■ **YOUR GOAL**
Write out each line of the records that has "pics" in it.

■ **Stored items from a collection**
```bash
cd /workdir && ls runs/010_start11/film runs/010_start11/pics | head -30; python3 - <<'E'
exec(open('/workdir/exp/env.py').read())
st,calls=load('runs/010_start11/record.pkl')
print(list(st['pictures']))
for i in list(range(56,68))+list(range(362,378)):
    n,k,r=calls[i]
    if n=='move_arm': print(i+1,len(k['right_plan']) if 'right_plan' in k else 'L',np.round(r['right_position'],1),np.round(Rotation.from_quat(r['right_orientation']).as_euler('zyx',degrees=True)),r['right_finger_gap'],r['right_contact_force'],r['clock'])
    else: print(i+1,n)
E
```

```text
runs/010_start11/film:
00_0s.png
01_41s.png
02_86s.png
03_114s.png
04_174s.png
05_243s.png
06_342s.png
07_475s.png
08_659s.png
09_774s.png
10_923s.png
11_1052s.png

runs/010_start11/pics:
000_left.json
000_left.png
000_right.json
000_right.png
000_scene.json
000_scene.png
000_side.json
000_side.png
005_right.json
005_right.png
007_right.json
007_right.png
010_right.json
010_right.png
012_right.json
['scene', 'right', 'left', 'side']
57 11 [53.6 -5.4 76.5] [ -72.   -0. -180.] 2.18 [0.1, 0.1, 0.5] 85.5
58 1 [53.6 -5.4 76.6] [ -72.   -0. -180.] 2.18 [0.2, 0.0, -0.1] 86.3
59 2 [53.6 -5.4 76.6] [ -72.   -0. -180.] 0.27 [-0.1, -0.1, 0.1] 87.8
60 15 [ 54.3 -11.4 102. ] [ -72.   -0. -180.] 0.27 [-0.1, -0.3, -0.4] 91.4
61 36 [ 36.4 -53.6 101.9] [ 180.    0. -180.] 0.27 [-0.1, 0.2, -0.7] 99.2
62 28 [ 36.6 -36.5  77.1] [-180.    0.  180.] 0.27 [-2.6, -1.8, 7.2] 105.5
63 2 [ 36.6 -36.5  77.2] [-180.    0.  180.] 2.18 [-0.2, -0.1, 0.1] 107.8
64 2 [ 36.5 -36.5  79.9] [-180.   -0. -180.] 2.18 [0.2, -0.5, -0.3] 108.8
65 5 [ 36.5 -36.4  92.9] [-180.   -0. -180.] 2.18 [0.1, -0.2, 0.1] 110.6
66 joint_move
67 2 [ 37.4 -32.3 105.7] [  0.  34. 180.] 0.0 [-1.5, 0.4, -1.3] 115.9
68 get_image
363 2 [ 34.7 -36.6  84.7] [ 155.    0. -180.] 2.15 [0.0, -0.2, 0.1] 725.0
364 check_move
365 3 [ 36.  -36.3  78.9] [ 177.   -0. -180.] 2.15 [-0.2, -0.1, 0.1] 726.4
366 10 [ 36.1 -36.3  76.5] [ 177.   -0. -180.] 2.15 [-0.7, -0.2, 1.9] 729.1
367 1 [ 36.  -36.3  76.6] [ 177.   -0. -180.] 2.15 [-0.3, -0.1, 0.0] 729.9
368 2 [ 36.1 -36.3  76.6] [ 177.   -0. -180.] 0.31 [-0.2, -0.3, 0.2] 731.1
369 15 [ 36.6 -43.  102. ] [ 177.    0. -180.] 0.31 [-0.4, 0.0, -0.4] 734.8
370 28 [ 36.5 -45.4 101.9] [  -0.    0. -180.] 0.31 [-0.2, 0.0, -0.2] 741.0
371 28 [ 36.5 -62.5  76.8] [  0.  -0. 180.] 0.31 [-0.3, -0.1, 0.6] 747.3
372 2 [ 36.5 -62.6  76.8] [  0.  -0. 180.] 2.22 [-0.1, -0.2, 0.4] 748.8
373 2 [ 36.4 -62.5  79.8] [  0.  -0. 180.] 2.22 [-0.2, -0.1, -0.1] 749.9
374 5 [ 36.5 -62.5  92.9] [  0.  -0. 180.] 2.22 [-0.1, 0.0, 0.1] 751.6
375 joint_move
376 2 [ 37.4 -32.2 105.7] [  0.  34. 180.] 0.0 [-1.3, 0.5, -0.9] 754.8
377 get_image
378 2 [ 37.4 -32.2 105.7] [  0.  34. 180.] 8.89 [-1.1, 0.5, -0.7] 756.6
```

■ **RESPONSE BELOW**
cd /workdir && ls runs/010_start11/film runs/010_start11/pics | head -30; python3 - <<'E'
runs/010_start11/pics:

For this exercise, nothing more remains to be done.